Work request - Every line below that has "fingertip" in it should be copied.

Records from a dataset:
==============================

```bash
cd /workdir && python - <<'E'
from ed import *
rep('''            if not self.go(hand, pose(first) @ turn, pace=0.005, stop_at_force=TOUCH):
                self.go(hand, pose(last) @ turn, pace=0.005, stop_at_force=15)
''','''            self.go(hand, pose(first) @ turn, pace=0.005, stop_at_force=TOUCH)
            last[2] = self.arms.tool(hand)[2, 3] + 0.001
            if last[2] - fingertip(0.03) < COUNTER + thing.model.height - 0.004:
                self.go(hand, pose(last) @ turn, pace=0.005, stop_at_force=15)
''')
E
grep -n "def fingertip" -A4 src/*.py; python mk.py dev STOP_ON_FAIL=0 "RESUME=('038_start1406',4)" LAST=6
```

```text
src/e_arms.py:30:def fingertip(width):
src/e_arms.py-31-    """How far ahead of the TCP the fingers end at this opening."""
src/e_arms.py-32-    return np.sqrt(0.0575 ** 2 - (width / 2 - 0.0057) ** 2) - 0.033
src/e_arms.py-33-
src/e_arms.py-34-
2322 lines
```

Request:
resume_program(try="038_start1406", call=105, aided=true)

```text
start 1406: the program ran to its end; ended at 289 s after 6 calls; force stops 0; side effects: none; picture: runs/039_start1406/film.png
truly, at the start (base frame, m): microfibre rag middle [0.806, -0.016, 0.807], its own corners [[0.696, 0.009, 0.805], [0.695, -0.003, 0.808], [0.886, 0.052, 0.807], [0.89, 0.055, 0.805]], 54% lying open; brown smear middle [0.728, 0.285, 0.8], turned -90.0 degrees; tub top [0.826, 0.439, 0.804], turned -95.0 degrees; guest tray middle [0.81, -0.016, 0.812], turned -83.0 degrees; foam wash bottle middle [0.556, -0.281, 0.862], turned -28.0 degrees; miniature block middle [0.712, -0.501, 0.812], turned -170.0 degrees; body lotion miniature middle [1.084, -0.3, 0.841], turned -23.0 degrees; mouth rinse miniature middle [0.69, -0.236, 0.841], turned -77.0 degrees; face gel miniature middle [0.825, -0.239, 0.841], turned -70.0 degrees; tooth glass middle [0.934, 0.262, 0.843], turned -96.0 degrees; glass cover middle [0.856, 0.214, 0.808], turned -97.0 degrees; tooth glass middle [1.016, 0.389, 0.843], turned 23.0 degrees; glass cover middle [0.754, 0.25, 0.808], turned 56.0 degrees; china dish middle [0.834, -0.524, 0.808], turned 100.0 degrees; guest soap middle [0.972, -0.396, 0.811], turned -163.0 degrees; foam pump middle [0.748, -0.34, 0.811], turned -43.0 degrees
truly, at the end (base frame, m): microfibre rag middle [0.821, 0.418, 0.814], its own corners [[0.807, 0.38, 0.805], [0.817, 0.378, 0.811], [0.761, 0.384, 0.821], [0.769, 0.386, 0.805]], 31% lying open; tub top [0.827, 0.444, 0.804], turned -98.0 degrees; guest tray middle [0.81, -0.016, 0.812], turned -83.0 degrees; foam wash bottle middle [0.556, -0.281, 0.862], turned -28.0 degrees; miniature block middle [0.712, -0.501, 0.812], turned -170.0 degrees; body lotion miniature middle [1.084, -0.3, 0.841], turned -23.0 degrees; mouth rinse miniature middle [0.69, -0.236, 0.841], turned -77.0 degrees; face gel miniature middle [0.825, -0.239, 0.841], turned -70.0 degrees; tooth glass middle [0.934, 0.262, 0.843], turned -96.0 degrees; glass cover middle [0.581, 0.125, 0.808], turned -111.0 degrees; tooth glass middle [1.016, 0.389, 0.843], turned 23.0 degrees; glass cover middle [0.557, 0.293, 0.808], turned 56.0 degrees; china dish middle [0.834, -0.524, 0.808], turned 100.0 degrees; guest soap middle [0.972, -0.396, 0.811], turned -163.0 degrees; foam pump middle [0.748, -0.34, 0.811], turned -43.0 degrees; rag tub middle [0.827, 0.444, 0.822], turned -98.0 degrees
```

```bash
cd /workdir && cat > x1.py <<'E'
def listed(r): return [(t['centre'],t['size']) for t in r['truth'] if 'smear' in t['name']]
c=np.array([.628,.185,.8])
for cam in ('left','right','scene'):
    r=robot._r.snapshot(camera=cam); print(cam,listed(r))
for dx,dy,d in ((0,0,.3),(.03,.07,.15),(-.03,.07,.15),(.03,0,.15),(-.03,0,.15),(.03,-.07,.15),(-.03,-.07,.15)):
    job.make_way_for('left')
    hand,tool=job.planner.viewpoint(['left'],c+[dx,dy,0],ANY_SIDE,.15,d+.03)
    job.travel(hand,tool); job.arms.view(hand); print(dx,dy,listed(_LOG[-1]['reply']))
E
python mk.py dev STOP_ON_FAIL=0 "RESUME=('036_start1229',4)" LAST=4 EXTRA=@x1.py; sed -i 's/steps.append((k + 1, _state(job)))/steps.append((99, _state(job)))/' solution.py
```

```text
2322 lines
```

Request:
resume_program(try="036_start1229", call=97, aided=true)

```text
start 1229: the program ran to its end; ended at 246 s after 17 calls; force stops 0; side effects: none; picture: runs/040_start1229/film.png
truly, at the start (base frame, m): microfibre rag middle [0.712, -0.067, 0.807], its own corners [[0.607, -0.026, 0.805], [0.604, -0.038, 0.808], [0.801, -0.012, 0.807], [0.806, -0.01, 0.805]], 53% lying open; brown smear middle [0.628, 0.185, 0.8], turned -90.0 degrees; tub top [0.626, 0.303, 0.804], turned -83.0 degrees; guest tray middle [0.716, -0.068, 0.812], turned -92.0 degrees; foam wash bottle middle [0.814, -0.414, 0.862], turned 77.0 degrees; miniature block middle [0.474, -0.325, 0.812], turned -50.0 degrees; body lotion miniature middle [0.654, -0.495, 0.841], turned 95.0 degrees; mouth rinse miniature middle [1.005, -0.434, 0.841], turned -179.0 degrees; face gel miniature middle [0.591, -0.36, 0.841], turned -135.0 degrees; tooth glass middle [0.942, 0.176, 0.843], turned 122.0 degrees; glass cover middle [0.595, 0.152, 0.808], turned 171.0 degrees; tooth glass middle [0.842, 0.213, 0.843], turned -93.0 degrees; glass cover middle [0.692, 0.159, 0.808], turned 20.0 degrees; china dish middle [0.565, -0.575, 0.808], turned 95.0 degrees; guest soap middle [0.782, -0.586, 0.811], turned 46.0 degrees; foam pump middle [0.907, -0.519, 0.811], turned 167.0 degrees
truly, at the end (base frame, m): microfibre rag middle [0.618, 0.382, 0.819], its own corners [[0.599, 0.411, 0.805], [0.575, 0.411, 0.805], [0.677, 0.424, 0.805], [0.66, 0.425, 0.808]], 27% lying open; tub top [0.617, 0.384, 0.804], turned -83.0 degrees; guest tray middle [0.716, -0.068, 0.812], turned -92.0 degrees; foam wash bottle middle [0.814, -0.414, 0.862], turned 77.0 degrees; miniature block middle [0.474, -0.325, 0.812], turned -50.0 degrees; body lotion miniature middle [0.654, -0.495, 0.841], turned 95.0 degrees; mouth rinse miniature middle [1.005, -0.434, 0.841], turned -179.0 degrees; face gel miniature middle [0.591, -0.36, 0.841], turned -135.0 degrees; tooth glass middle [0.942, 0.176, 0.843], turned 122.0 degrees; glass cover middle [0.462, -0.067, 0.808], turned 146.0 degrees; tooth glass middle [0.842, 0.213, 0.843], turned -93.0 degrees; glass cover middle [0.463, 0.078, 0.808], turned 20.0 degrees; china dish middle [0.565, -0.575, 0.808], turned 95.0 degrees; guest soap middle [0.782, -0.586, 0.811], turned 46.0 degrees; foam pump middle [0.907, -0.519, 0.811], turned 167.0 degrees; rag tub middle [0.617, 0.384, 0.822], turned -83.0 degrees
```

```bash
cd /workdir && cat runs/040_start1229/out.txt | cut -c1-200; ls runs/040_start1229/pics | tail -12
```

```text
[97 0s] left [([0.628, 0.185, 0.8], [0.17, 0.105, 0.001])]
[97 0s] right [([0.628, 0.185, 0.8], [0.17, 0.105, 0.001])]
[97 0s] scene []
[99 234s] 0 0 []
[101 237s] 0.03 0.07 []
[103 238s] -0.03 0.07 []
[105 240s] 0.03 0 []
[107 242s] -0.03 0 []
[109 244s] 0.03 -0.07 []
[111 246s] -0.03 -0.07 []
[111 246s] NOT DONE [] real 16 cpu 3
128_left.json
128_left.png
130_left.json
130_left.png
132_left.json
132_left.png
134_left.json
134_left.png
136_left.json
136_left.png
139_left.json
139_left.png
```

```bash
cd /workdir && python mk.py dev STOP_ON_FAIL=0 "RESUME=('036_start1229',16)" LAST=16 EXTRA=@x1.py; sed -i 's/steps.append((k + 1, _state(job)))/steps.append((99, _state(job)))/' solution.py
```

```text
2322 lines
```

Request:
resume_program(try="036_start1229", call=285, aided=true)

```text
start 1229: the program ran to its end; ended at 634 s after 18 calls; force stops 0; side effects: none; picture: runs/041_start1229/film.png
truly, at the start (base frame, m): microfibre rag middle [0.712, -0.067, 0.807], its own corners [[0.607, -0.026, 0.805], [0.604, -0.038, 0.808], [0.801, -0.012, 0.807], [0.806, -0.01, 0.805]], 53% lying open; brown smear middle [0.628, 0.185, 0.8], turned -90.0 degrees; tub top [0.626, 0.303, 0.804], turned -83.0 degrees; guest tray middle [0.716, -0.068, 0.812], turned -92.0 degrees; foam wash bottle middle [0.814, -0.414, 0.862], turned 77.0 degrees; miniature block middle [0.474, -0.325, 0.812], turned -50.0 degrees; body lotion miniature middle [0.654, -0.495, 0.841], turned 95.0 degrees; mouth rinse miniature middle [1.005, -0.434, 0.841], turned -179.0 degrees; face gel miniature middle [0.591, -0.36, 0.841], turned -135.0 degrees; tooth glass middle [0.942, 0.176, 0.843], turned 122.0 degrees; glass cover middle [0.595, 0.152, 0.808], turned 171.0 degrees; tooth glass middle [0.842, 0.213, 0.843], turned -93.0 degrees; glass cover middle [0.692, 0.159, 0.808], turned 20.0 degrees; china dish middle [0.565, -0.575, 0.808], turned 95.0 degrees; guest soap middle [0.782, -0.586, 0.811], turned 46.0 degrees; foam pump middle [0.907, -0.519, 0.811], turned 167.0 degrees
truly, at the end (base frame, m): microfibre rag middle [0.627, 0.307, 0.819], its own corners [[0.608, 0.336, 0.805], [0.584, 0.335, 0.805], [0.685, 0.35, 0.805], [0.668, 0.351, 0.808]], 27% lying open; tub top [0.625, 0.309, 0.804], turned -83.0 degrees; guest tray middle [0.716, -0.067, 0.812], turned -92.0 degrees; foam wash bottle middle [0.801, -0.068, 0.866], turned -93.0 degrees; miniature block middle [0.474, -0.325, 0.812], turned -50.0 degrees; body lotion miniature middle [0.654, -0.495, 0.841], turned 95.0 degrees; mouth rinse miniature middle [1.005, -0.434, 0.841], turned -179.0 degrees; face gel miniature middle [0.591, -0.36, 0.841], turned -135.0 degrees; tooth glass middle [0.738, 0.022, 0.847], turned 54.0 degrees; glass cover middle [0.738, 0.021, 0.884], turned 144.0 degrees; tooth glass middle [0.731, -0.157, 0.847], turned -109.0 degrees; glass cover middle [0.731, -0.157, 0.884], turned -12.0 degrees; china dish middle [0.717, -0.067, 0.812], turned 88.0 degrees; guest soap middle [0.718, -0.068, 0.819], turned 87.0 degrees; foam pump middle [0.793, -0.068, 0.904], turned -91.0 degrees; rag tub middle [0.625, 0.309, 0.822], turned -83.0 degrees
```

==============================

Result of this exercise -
            if last[2] - fingertip(0.03) < COUNTER + thing.model.height - 0.004:
grep -n "def fingertip" -A4 src/*.py; python mk.py dev STOP_ON_FAIL=0 "RESUME=('038_start1406',4)" LAST=6
src/e_arms.py:30:def fingertip(width):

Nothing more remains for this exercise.